Celui qui "délire", par anagramme est en train de "délier" ce qui l'entrave : ses obsessions, ses incohérences, ses carcans du réel, ses rêves hallucinés. L'illuminé fuit la lucidité, ébloui peut-être par trop de lumière. Celui qui divague se débat dans la houle agitée de ses contradictions, dans les déferlantes ou les ressacs de ses intuitions tourmentées, dans les remous déchaînés de la tempête d'idées écumantes, sous son crâne. Peut-être parce que la raison qu'on croit acquise, procède elle aussi du désordre des fausses convictions !

Pour ne pas devenir une croyance figée, la foi doit-elle rester inébranlable et hermétique face aux preuves de la science ? Ne convient-il pas de bouleverser ou au moins de déranger ses propres certitudes ? Examiner n'est pas renoncer... A quoi peut bien servir d'être fidèle à sa parole si on ignore à qui on l'a donnée ? Pourquoi promettre et s'obliger si on ne sait envers qui on s'engage ?

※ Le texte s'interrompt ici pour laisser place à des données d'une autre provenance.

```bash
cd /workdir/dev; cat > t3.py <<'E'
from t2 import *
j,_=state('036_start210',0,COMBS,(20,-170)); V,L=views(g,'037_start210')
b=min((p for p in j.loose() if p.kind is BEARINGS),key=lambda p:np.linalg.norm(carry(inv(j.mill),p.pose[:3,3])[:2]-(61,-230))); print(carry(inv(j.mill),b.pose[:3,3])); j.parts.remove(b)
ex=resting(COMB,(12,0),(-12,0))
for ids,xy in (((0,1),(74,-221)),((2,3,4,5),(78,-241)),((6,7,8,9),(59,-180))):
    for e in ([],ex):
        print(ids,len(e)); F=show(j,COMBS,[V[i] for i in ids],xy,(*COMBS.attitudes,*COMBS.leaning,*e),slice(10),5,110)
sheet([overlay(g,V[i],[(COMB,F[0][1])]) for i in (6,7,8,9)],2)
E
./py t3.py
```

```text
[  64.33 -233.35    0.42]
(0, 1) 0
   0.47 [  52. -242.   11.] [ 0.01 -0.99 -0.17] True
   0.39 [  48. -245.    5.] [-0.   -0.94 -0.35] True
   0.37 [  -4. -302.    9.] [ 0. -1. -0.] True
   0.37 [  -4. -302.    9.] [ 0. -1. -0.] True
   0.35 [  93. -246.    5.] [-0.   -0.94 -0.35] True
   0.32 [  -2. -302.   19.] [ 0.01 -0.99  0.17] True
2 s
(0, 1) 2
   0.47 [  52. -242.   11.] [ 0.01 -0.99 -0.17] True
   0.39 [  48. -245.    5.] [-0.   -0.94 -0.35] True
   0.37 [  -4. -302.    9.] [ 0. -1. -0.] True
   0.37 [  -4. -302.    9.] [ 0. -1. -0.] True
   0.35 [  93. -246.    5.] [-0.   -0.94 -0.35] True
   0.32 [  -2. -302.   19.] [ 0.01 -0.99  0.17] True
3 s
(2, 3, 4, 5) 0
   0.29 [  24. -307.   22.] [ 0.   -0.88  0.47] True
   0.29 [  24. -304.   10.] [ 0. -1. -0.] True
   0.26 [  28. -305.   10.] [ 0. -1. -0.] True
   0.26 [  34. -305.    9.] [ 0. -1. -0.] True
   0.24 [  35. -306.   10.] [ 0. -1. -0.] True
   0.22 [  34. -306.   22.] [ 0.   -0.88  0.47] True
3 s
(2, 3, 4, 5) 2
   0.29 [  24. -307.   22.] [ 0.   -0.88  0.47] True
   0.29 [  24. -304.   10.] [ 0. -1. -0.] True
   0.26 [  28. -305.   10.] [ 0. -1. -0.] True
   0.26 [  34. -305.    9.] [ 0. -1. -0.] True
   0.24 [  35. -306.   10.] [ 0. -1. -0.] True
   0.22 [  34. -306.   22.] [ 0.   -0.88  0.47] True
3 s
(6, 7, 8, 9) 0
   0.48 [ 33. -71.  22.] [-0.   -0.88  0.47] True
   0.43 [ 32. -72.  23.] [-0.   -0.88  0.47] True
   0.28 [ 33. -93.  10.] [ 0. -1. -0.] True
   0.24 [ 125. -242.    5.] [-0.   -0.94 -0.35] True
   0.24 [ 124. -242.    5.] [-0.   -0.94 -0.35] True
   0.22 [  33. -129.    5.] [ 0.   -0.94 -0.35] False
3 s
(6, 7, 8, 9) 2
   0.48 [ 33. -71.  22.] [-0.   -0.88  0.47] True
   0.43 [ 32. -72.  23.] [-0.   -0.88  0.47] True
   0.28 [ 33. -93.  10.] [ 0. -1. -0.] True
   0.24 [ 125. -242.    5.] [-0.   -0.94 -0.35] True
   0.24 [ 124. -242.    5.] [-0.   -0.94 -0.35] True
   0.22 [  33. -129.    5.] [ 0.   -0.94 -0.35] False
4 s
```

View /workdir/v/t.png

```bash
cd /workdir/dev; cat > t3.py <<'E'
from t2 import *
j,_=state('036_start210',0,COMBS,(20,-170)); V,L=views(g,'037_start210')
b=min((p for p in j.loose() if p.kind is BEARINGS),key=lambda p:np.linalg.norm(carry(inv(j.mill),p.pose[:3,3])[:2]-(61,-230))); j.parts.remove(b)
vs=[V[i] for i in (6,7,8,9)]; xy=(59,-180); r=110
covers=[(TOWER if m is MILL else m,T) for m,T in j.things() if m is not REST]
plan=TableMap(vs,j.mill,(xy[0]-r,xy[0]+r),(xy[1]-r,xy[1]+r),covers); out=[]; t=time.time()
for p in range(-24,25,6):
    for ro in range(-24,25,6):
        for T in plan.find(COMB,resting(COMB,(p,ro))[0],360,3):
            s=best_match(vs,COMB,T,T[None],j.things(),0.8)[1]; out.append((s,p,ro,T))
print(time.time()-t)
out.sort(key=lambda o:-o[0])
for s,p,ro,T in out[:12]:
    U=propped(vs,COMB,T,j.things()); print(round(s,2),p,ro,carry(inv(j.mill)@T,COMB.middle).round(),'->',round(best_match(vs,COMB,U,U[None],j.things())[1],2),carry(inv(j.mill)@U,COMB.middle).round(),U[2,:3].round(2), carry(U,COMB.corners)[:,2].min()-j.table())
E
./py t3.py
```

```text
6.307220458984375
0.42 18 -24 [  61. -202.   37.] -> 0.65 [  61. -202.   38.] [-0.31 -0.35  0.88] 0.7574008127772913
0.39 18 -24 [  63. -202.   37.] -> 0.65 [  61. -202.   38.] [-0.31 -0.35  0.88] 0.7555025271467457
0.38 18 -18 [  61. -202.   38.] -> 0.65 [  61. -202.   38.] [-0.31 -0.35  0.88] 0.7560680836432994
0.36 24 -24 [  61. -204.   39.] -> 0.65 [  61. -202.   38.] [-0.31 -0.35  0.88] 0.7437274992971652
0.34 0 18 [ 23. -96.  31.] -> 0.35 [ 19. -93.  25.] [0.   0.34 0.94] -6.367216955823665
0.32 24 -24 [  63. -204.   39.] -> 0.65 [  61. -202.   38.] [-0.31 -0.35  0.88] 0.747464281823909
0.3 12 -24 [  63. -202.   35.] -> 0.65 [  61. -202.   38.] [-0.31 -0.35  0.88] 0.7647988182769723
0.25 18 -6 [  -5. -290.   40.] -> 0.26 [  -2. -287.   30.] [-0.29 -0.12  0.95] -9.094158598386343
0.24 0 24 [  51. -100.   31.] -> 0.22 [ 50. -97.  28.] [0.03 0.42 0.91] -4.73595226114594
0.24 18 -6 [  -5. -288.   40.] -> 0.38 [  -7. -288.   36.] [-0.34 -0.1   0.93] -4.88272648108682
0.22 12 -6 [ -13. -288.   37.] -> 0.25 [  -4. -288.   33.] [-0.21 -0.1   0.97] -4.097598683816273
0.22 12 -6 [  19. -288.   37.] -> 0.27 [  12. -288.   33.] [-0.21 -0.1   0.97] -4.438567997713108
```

Devant le désordre des incertitudes et le silence glacé de la réponse, ne reste-t-il qu'à confirmer sa foi par l'abandon du questionnement ? Croire n'est-ce pas finalement accepter dans la joie, le mystère par-delà les doutes ?

Salutaire introspection et merveilleux problème épistémologique et philosophique à cogiter sans fin, au hasard des études comme des pensées fugaces ! A. Rodin a donné forme humaine et dimension universelle au Penseur. Si l'esprit est libre, l'Homme se débat entre l'ordre et le désordre de ses pensées, de sa raison et de son cœur.